To make any residence – new construction or an existing home – more energy-efficient, builders suggest a complete energy audit, which looks at various factors that unnecessarily cost consumers money.

“An audit looks at the big picture and analyzes things such as insulation in the attic and walls to pinpoint all of the various gaps and cracks that might need to be sealed,” Abercrombie says. “It’s helpful to have diagnostic equipment such as a blower door and infrared cameras.”

 Additionally, an audit will look at heating and cooling systems as well as other systems, including lighting, appliances and electronics.

Value during new construction
Energy efficiency is critical to be kept in mind even during new construction.

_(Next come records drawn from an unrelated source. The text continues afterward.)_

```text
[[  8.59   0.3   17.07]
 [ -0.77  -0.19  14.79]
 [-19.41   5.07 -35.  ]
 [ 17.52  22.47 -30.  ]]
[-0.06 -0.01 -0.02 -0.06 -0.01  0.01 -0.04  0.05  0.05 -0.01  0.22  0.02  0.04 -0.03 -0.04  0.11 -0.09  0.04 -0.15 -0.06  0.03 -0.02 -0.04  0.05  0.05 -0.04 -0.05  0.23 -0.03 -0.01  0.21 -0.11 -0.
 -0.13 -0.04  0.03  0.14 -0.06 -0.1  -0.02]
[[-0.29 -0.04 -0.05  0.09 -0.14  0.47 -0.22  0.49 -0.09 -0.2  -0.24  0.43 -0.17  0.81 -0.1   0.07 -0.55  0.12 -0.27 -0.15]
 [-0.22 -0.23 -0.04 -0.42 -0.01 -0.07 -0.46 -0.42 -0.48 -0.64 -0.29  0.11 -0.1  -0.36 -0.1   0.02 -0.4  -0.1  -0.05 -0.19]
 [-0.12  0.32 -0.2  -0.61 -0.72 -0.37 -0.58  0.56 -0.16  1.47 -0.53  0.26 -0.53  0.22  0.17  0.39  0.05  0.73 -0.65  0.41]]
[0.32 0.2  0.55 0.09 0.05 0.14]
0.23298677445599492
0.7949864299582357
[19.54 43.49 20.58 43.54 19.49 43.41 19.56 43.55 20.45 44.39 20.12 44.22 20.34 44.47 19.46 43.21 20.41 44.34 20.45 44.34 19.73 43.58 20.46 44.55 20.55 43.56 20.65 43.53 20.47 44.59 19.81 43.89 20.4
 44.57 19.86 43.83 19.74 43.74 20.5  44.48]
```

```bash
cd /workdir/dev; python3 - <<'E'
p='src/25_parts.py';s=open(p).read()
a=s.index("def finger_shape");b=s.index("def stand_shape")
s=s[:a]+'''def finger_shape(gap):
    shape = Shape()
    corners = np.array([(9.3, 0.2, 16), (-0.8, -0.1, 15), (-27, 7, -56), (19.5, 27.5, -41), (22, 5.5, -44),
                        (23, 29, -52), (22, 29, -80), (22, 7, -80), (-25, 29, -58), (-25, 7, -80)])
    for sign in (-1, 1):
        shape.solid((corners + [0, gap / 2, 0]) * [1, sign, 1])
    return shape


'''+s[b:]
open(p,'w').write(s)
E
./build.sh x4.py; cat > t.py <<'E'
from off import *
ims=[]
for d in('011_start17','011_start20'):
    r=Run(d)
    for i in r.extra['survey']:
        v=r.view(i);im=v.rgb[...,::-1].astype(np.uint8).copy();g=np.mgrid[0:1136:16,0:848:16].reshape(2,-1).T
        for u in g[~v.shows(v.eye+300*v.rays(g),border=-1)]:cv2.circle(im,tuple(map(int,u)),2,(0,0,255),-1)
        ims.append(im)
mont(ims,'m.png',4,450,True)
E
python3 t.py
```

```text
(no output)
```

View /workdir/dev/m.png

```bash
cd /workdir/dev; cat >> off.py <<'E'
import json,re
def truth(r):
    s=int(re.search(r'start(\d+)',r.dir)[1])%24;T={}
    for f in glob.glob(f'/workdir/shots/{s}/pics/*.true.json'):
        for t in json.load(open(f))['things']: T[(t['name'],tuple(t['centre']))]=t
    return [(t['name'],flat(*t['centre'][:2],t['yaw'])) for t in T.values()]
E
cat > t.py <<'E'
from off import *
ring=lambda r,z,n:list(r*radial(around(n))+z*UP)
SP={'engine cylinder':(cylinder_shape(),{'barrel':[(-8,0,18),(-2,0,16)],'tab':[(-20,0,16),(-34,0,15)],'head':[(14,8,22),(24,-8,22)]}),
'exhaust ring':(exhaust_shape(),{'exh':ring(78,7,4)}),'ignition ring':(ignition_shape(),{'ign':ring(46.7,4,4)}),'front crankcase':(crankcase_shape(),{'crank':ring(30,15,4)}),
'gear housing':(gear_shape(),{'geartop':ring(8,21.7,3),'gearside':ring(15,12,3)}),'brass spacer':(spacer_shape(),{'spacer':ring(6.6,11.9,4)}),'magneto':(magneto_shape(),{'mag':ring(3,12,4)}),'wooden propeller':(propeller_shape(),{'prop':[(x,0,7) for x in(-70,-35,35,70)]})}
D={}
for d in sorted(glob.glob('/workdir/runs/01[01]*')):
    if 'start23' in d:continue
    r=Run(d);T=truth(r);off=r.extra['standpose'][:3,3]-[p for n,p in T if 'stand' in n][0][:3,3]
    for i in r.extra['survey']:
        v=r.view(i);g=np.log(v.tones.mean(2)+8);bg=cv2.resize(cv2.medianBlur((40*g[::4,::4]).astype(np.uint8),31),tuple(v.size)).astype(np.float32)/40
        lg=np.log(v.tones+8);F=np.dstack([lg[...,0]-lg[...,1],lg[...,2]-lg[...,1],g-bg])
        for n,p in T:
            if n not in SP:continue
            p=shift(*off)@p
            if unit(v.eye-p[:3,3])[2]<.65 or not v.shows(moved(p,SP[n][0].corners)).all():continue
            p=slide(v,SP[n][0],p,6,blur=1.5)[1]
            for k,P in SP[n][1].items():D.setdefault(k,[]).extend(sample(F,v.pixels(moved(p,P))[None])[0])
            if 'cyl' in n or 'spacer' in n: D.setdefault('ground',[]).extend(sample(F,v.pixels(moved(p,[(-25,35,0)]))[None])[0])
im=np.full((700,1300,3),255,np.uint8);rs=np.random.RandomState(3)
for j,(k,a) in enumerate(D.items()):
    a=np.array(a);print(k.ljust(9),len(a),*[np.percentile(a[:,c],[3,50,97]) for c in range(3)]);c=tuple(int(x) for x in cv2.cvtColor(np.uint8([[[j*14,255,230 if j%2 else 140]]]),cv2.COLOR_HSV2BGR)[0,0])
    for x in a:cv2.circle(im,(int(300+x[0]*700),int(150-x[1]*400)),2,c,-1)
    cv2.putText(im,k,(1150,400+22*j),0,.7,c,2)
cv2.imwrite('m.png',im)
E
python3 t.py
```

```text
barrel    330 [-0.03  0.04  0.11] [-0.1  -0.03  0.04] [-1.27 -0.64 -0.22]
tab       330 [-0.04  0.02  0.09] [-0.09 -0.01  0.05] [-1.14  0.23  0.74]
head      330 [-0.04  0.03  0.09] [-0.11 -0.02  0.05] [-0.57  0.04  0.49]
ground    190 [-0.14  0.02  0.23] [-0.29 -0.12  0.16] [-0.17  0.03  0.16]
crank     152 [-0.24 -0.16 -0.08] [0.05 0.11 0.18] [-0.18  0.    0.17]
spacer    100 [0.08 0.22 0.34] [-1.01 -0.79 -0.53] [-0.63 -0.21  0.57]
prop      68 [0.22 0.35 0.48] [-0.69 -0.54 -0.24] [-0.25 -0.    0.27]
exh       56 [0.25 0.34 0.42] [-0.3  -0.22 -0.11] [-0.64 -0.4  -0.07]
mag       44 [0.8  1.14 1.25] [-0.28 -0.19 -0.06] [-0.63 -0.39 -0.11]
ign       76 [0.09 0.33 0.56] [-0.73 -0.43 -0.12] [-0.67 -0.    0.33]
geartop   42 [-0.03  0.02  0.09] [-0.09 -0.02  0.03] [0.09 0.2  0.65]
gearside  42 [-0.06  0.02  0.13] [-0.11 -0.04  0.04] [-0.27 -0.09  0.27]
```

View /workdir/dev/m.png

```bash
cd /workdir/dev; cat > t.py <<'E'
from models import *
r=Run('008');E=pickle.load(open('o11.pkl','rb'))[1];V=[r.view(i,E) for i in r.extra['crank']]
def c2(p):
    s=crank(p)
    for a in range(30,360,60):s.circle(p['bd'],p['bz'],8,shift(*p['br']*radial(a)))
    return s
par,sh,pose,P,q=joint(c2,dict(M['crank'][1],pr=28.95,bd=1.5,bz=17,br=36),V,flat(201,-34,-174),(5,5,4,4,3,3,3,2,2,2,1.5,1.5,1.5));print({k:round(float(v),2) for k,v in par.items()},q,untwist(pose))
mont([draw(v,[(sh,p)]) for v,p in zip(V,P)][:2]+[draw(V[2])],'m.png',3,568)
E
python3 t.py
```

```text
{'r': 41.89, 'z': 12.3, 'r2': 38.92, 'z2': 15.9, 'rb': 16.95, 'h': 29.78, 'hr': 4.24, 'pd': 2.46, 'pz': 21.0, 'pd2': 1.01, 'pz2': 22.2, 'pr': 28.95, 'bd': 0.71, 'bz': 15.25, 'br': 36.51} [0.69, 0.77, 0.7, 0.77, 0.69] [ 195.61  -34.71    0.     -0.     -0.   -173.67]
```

“I’ve done blower door tests even before installation to make sure we’re getting things right,” Abercrombie explains. “There are certain things you just cannot get to after the house is buttoned up with drywall, windows and doors.”

Energy efficiency is all about paying attention to details. While sometimes it is about product selection, it is often how things are installed and considering other factors which often get missed during the rush to construct a home.

One place that often gets overlooked when it comes to efficiency is insulation in the ceiling of the home. Abercrombie calls it “leaky ceiling syndrome” because when builders think of an efficient house, they often think about what they can do to make the walls more airtight, but they frequently ignore the ceiling plane.

“The area between the ceiling and the attic doesn’t get sealed as well as it should,” he explains. “This is the most important boundary in the home, and we have more leakage there than we do in the walls.”

Les O’Dell is a special contributor to Iowa Electric Cooperative Living.